冬牙がもう一度俺に声をかけようとする寸前で、冬牙の左手首を掴んで口から無理やり指を抜き、腹部を思い切り上げた。
「ふざけんな! 俺はお前のおもちゃじゃねえ!」
吐き捨てるように言いながら、頭の奥に古い記憶が蘇る。それを振り払うように頭を掻きむしって、目の前にいる冬牙の顔の横のドアを殴った。
「二度と俺の前にその面見せんな」
本気で言ったったところで、こいつに通用しないことはわかってる。でも、しばらく顔が見たくないのは事実だった。
今回ばかりはすぐに虫の居所が収まりそうにない。
「悠雨……」
「……んだよ」
珍しく弱い弱いしい声に思わず反応してしまう。
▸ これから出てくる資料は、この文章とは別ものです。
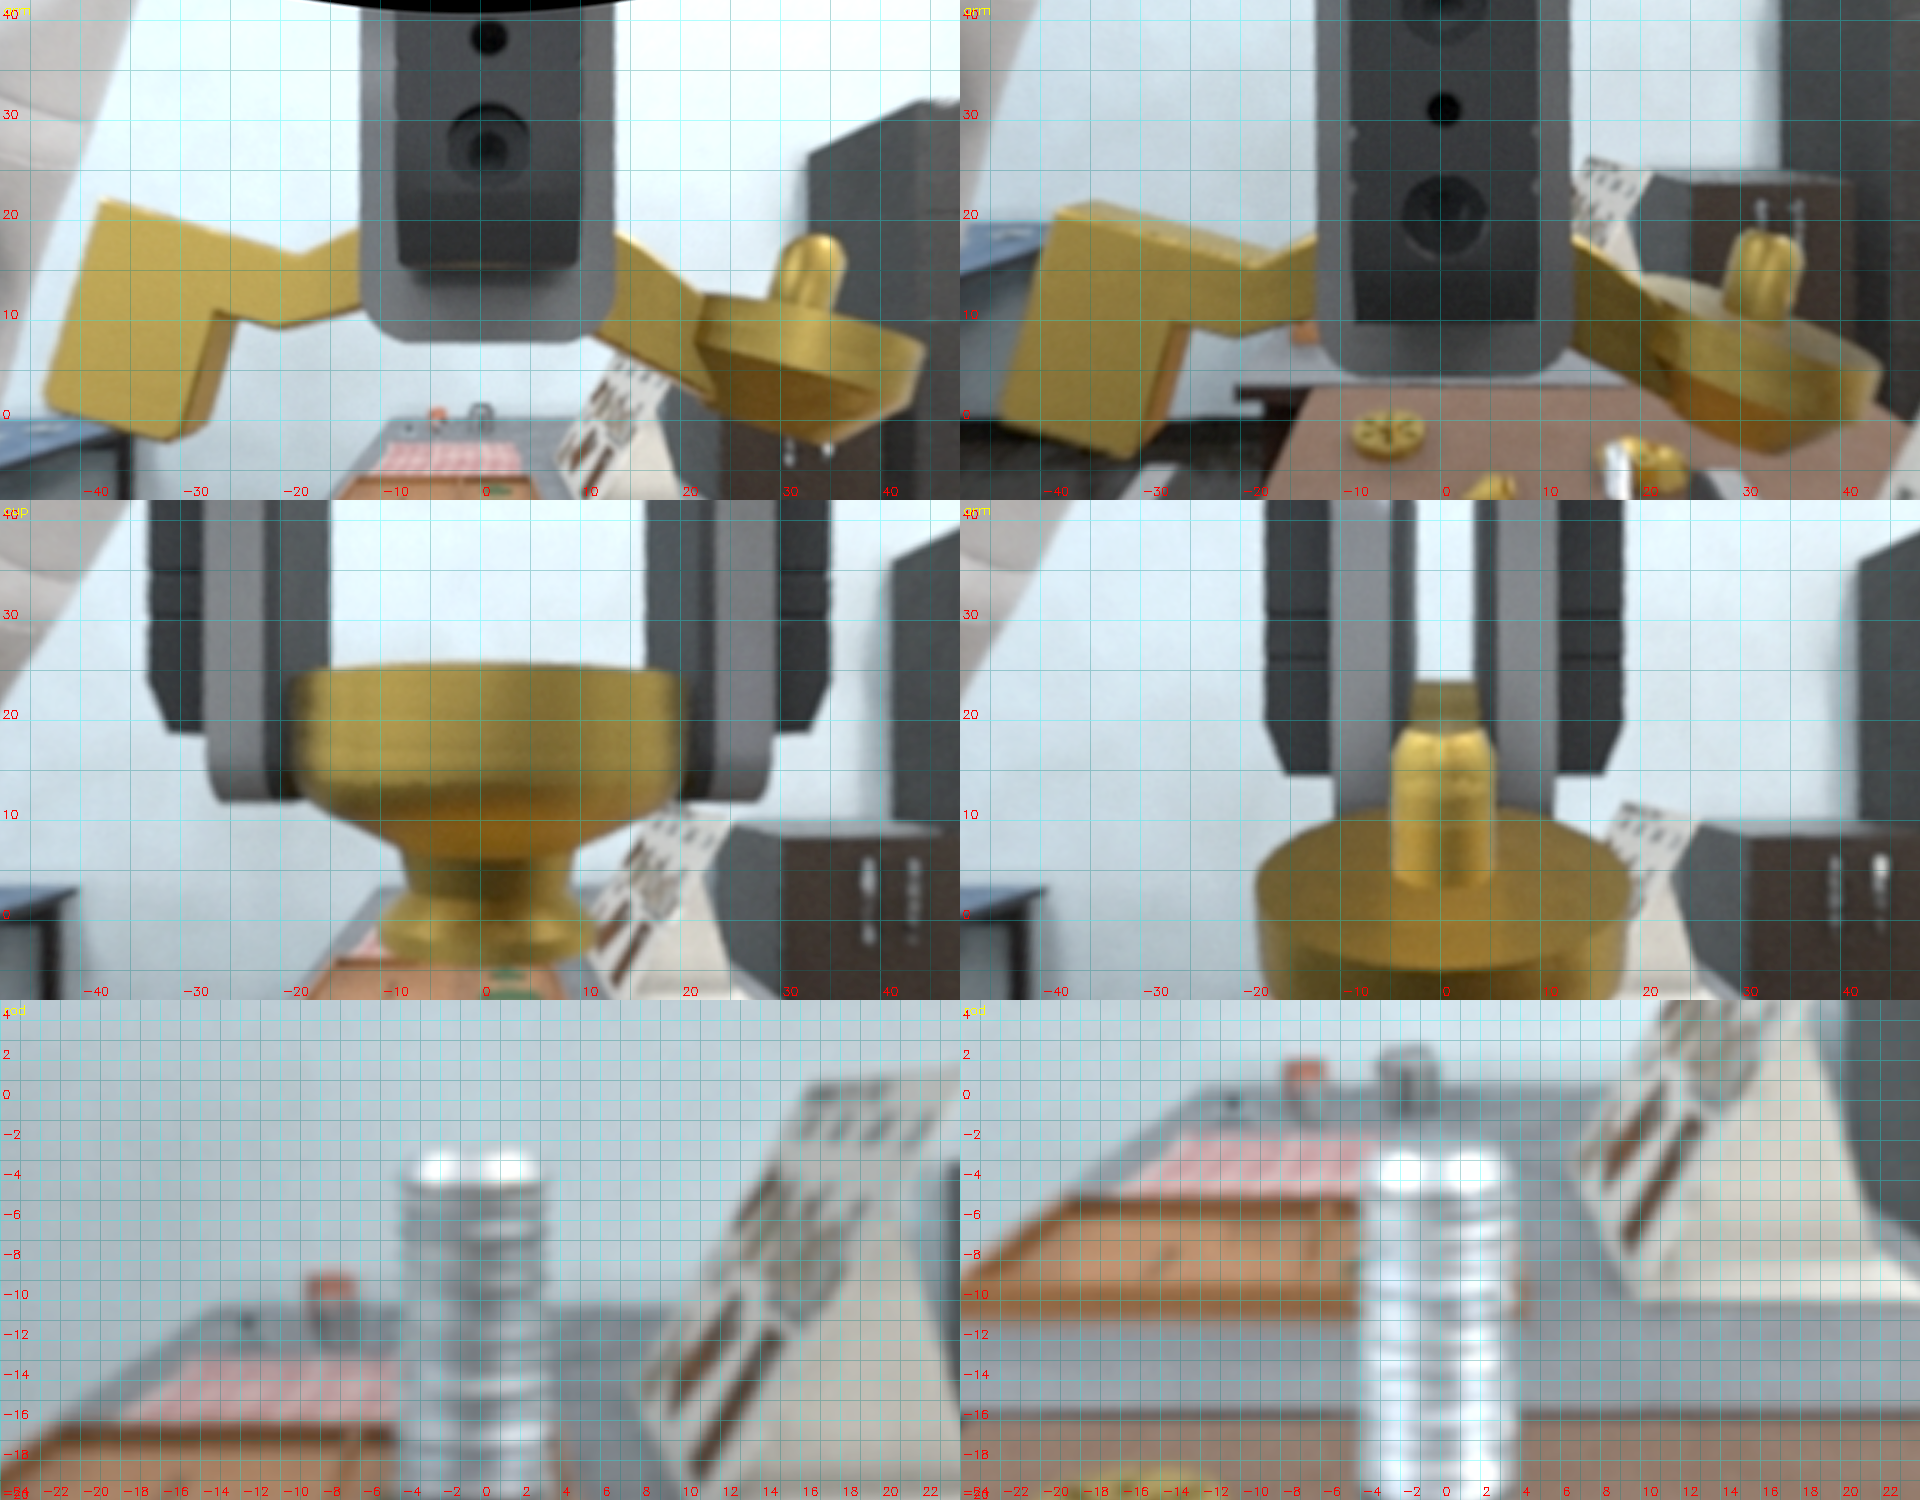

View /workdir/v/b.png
それがダメだとわかっているのに、俺は冬牙を完全に無視することができない。その理由は自分でもよくわかってる。
「その顔、そそるから写メっていい?」
頬をうっすら赤くした冬牙が、ズボンのポケットからスマホを取り出そうとした。
「……死ね」
怒りが頂点に達したので、反射的に冬牙の股間を膝蹴りして、トイレの個室をあとにした。
財布もスマホもポケットに入れていたので、そのまま一人でカラオケを出る。
外はまだ日も暮れていない。こんなに早く合コンを抜けてしまったことを申し訳なく思いつつ、家までの道のりを歩く。
赤信号で足を止めた途端、冬牙に指を突っ込まれたときの感触が鮮明に思い出された。
「……冬牙のやつ、まじで覚えてろよ……」
自分の中に湧き上がる感情を誤魔化そうと、イヤフォンを耳にさし、頭の中を空っぽにして歩き続けた。